Masjid Al-Islah (Jawi: مسجد الإصلاح; Al-Islah Mosque) is a mosque located in Punggol within the North-East Region, Singapore. Built in 2015, it is the only mosque situated in the Punggol neighbourhood.

== Etymology ==
The mosque's name, "Al-Islah" is an Arabic word which usually means "to reform" although it can also be translated as anything relating to improvement and transformation into something better. The name of the mosque was chosen by the Majlis Ugama Islam Singapura as it was decided the mosque would be holding programs for religious reform and community activities. Aside from that, Islah is also considered as an important term in the Islamic religion.

== History ==
Plans for a mosque to be built in Punggol had been made as early as the year 2013. The plans were eventually finalized and the proposed mosque was named Masjid Al-Islah. Construction on the mosque was completed by 6 June 2015. The mosque was the first mosque to be built in Punggol, since 2001 when Masjid Wak Sumang, an earlier and smaller mosque, was demolished along with the Kampung Wak Sumang village that stood along the shores of Punggol in 1995. The construction of a new mosque made it an easy destination for worshippers living in the Punggol area, whom would no longer need to travel to Masjid Al-Mawaddah or Masjid Al-Istiqamah to complete their Tarawih prayers.

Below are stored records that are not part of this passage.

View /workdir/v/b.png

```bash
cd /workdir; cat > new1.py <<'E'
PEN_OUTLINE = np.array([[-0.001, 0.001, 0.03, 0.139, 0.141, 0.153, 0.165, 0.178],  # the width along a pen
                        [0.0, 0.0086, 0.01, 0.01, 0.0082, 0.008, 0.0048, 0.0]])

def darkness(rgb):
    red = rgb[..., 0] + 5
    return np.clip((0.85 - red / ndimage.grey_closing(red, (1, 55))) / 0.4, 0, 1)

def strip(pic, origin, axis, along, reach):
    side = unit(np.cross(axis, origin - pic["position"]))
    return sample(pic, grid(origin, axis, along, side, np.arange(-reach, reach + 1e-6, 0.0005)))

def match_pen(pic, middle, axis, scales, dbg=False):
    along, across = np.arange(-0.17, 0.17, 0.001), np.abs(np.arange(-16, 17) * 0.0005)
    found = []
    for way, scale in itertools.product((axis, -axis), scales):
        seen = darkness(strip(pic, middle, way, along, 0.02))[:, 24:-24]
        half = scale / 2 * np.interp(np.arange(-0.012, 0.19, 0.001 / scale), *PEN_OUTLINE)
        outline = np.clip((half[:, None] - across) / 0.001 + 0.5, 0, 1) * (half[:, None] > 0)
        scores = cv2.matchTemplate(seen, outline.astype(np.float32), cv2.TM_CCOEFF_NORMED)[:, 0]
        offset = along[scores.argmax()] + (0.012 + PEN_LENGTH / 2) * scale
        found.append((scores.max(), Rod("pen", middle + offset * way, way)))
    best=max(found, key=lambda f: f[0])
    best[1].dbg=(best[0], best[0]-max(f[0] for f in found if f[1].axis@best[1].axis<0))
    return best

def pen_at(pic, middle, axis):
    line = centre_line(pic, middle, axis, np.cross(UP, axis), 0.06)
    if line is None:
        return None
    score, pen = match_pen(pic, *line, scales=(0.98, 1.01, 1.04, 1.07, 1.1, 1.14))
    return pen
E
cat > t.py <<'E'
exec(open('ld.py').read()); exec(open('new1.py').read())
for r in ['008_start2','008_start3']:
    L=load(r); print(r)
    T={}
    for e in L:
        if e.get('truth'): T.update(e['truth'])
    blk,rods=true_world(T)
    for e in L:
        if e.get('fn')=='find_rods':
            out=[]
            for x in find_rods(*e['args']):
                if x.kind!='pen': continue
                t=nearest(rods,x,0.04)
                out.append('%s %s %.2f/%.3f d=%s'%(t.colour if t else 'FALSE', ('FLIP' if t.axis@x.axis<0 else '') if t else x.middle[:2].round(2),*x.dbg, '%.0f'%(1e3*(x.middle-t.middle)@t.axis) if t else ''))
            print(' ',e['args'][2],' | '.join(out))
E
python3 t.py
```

In 2016, the Prime Minister of Singapore, Lee Hsien Loong, visited the mosque during the Islamic month of Ramadan and broke his fast alongside the other worshippers.

== Architecture ==
Masjid Al-Islah is built in a modern, urban architectural style, with natural elements like leaves and water incorporated into it. The main prayer hall at ground level is accessible from all sides. The total capacity of the building is at least 4,000 worshippers. The mosque structure was designed by Formwerkz Architects. It has also won an award from the Singapore Institute of Architects.

== Accessibility ==
Masjid Al-Islah is adjacent to the Punggol Temporary Bus Interchange and by extension, the Punggol MRT/LRT station and Waterway Point. It is also within walking distance from Cove LRT station.